Les chercheurs de Pasteur croulent aussi sous le travail. « Il y a tellement la queue pour faire les tests sur les machines qu'on nous en a prêté une autre », poursuit le spécialiste alors que derrière lui ronronnent de gros réfrigérateurs à −80 degrés. C'est ce qu'on appelle la virothèque, la bibliothèque de virus. Une partie de chaque prélèvement est mise au frigo comme une archive que l'on garderait. On appelle ça « les réserves absolues ». « Je reviens », s'interrompt le directeur adjoint, dérangé à nouveau par un appel urgent.

Malgré le calme ambiant du labo, les traits des visages commencent à se tirer, les organismes à flancher. « On est à flux tendu depuis trois semaines, les équipes démarrent vers 8 heures et finissent à 23 heures, concède-t-il. On a dû demander du renfort ! Il faut gérer les départs en vacances, l'épuisement… ».

Alors quand on demande à parler à d'autres chercheurs, la réponse est d'abord catégorique : « Prenez ce qu'on vous donne », réagit-on, déjà chanceux, nous fait-on comprendre, de pénétrer dans ce labo qu'une centaine de journalistes du monde entier demande à visiter chaque jour. L'heure s'achève comme prévu, pas plus ! Avec le coronavirus, les chercheurs du centre des virus respiratoires doivent également surveiller la grippe, actuellement en pleine épidémie. « On vit une situation exceptionnelle », reprend Vincent Enouf.

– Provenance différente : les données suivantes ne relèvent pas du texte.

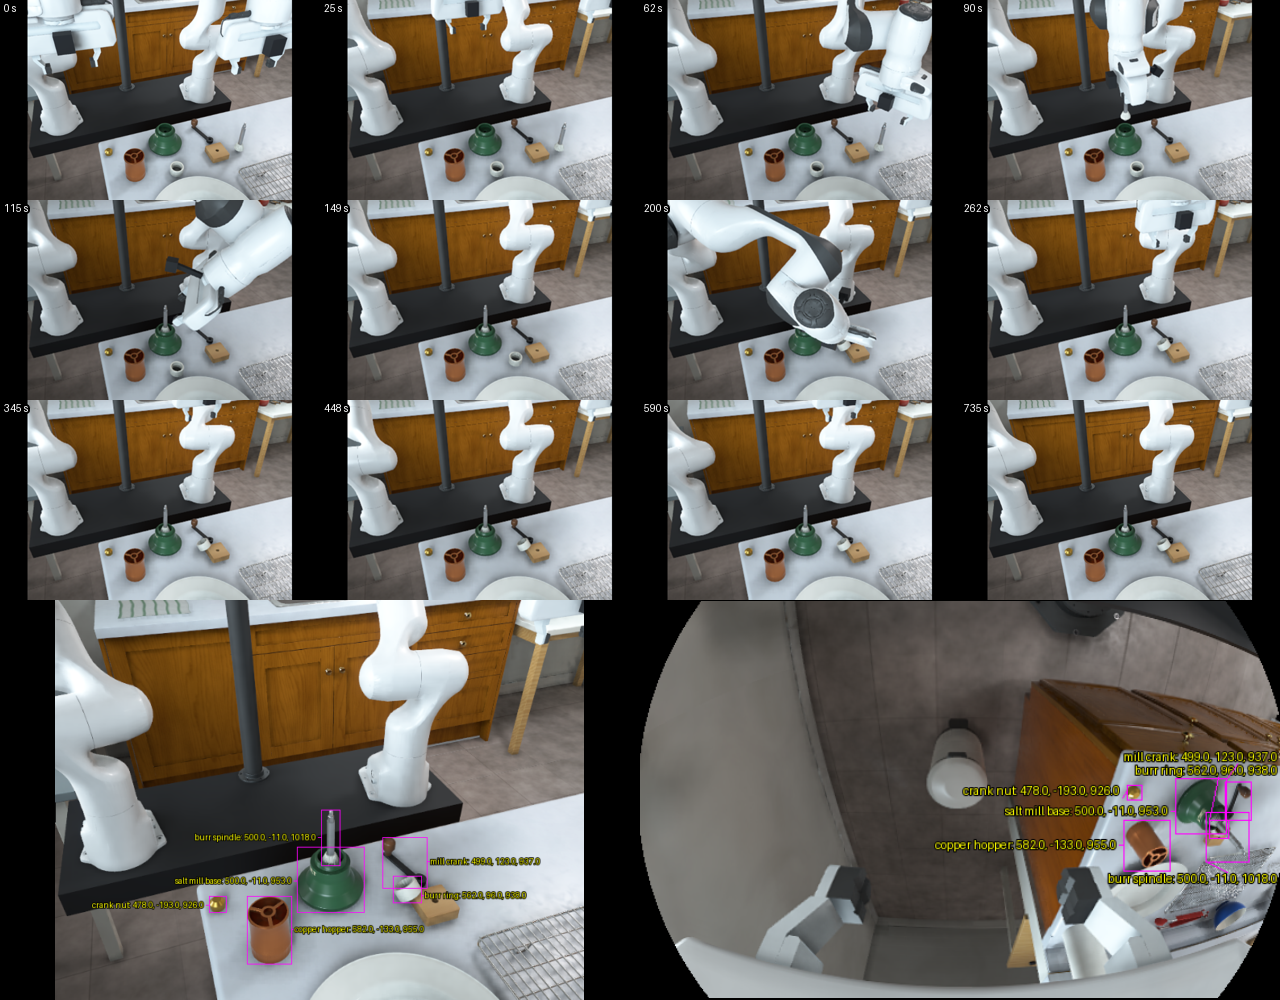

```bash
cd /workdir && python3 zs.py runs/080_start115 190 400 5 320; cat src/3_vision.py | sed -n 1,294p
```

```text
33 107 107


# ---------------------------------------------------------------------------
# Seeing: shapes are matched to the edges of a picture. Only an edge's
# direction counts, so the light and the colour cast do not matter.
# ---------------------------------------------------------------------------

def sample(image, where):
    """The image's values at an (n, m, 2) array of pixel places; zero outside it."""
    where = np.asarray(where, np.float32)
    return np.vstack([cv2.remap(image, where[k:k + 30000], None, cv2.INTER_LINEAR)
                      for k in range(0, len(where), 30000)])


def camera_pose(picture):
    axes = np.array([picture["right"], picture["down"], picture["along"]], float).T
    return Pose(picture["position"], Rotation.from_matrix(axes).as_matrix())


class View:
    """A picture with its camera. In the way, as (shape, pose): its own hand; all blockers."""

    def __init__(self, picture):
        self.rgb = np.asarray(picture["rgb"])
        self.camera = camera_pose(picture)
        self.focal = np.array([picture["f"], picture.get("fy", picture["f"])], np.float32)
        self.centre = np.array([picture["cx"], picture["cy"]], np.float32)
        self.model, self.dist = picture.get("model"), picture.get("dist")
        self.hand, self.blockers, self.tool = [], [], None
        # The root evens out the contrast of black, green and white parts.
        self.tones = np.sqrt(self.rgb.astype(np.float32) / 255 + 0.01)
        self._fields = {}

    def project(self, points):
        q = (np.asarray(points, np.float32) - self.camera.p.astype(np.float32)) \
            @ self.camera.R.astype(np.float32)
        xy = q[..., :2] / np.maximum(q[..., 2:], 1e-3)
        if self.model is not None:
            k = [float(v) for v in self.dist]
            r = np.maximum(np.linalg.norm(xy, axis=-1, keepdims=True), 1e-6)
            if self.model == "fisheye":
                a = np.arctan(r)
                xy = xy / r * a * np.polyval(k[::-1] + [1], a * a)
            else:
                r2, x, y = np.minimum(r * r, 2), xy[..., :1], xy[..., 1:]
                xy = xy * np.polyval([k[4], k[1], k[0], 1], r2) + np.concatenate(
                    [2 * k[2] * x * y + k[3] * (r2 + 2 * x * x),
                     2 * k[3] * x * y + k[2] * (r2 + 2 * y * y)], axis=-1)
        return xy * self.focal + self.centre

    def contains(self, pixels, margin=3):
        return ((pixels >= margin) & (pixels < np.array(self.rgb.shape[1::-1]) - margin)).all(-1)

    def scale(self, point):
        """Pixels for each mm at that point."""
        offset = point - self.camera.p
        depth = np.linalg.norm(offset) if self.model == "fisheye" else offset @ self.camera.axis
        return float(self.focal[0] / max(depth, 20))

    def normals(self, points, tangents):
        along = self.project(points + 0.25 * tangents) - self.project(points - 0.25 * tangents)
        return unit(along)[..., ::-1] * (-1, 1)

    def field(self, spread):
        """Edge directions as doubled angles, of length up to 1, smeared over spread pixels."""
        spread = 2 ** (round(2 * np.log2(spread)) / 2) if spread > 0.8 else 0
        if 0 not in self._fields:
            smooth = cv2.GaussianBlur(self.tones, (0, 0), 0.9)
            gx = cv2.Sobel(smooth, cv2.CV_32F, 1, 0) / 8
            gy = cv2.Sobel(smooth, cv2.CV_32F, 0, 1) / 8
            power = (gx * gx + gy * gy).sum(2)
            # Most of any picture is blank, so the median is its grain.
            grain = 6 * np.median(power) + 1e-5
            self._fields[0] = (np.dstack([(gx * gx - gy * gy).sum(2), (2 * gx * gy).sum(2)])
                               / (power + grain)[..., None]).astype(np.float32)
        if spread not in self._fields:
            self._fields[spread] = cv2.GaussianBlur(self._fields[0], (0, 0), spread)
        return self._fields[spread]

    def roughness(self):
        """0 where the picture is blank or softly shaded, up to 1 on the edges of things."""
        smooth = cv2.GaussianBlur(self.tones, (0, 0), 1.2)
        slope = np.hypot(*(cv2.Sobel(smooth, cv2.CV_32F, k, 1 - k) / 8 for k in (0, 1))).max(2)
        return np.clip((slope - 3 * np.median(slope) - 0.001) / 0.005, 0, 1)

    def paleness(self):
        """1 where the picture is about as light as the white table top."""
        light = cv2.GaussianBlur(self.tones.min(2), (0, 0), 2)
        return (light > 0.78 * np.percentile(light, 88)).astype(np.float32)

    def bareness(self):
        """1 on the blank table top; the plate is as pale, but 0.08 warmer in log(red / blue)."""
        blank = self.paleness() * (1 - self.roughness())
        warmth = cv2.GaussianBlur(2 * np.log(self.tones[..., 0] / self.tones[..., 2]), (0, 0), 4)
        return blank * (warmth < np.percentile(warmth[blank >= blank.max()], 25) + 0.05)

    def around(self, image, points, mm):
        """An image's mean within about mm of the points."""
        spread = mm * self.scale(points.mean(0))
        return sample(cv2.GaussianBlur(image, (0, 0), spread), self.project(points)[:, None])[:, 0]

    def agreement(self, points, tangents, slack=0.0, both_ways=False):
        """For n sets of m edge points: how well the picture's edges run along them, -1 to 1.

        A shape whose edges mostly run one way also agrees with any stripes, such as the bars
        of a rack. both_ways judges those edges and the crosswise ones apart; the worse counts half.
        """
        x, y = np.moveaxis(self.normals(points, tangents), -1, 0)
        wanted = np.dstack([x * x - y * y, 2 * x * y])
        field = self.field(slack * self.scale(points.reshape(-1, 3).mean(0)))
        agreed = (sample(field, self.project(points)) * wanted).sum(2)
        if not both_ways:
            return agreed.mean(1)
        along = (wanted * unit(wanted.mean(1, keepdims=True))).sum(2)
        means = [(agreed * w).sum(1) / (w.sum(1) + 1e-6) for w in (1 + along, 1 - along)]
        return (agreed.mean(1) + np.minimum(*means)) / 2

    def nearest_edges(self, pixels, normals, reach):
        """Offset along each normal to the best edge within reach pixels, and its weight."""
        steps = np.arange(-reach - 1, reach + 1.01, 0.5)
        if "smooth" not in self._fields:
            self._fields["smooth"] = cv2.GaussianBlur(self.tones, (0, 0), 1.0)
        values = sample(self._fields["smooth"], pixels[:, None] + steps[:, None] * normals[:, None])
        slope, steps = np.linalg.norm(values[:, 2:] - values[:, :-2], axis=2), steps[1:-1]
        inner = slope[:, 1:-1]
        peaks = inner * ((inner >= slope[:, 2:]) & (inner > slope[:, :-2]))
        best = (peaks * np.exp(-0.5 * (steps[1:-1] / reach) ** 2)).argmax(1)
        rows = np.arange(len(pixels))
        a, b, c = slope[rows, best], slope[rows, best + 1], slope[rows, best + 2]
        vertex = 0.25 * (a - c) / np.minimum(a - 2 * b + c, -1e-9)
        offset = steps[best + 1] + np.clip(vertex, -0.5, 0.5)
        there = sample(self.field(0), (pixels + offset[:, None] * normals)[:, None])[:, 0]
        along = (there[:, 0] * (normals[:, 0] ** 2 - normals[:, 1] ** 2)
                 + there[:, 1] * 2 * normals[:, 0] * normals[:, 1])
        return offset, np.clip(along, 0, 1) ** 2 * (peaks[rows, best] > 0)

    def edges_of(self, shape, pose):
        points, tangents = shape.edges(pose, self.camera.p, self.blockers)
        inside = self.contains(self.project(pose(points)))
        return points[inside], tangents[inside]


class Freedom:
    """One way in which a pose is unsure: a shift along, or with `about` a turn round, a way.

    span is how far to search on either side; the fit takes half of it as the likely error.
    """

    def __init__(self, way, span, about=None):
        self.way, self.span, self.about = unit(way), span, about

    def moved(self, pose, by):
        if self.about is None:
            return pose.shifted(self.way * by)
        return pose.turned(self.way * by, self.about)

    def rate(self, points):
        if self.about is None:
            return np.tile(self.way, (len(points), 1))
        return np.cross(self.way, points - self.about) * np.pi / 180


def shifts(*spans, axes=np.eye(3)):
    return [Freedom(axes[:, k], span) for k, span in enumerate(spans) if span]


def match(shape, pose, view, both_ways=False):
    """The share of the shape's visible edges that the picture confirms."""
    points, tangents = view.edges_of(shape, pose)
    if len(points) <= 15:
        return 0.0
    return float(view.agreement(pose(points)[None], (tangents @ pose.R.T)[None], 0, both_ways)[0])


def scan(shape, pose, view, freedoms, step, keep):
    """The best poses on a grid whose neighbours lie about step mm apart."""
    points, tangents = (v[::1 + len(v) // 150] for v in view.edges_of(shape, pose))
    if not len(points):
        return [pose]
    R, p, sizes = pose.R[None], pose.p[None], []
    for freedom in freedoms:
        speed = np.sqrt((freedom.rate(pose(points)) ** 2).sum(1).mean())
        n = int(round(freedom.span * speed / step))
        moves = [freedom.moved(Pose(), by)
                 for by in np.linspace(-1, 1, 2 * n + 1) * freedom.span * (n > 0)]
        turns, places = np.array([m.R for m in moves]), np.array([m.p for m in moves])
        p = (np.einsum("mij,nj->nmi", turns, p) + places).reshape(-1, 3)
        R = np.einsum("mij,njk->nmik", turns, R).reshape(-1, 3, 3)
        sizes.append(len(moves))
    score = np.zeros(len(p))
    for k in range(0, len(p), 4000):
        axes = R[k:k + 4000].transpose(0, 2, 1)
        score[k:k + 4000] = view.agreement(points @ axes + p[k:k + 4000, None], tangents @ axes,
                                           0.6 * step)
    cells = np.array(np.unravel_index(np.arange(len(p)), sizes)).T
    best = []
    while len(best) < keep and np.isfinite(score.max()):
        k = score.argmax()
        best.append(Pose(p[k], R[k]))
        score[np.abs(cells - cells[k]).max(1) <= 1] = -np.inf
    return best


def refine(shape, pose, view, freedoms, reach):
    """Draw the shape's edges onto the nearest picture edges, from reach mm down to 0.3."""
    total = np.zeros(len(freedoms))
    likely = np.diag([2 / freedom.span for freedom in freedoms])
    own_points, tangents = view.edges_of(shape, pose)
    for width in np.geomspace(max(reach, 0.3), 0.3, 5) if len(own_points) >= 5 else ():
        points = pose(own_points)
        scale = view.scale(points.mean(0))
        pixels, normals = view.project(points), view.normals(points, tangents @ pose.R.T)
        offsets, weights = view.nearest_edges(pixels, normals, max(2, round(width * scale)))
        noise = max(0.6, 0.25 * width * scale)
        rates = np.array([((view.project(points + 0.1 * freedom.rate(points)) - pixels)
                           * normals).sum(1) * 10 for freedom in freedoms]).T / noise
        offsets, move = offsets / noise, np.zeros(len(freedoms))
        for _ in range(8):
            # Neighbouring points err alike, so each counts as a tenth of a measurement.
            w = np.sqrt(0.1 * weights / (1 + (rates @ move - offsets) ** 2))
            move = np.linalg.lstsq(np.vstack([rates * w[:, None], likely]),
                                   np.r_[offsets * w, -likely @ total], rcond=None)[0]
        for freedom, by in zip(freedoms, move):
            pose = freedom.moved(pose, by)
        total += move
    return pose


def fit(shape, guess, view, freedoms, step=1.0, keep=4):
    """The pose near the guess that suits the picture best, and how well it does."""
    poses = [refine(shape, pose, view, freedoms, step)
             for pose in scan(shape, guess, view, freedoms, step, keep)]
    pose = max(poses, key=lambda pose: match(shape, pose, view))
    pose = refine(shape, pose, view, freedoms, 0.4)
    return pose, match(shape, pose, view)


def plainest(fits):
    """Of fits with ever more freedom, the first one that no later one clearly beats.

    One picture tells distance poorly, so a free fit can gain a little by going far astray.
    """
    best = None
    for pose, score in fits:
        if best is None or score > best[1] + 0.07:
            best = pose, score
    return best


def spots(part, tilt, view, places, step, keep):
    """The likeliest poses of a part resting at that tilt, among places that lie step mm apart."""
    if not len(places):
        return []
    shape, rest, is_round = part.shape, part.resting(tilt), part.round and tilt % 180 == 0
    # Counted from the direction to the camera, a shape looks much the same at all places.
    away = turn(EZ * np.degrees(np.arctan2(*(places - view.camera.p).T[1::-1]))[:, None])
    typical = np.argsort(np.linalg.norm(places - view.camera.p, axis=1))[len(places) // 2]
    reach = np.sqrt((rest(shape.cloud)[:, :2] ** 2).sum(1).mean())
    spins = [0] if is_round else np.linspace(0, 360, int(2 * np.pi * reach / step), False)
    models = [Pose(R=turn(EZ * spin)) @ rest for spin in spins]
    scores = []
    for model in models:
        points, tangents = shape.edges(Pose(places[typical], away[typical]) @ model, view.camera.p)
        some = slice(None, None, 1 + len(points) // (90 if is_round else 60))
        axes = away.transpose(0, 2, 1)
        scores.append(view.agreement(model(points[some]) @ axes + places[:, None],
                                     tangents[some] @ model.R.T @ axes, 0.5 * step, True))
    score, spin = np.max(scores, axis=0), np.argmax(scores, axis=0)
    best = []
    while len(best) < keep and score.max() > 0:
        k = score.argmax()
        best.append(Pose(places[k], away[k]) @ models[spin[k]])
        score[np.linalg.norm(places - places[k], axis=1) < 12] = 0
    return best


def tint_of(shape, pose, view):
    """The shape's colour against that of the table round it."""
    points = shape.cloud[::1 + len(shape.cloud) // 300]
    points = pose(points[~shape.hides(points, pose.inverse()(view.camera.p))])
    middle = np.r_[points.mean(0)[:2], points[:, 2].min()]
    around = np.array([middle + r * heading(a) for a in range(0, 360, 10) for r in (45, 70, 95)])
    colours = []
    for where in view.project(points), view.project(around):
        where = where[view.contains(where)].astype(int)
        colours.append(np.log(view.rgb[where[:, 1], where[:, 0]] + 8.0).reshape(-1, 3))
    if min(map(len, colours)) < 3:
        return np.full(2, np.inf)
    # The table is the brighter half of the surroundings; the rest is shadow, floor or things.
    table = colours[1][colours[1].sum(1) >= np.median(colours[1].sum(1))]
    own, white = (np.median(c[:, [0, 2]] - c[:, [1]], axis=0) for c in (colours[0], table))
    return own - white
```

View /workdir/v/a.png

Devant un microscope, casque sur les oreilles, un doctorant étudie justement la grippe. « Il y a toujours beaucoup de travail, lâche-t-il. Une pandémie peut se déclarer n'importe quand. » En face, dans un bureau, Flora, 30 ans, jongle d'un virus à l'autre : « On a tellement de prélèvements, entre l'épidémie de grippe et le coronavirus, que je fais aussi les tests de détection pour aider mon équipe », lâche cette ingénieure qui tient grâce « au café ». « C'est dans mes missions, dépanner en cas de besoin ».

D'autres travaillent sur le nouveau coronavirus que les chercheurs parisiens ont réussi à isoler et à multiplier afin d'en obtenir une grande quantité pour mieux l'étudier, le connaître, l'analyser. Où est-il? Peut-on le voir? Interdit. Le labo, lui, ne peut être visité. Une mesure pour éviter que le coronavirus ne soit volé sur ce site sensible. Par crainte, sait-on jamais, du bioterrorisme.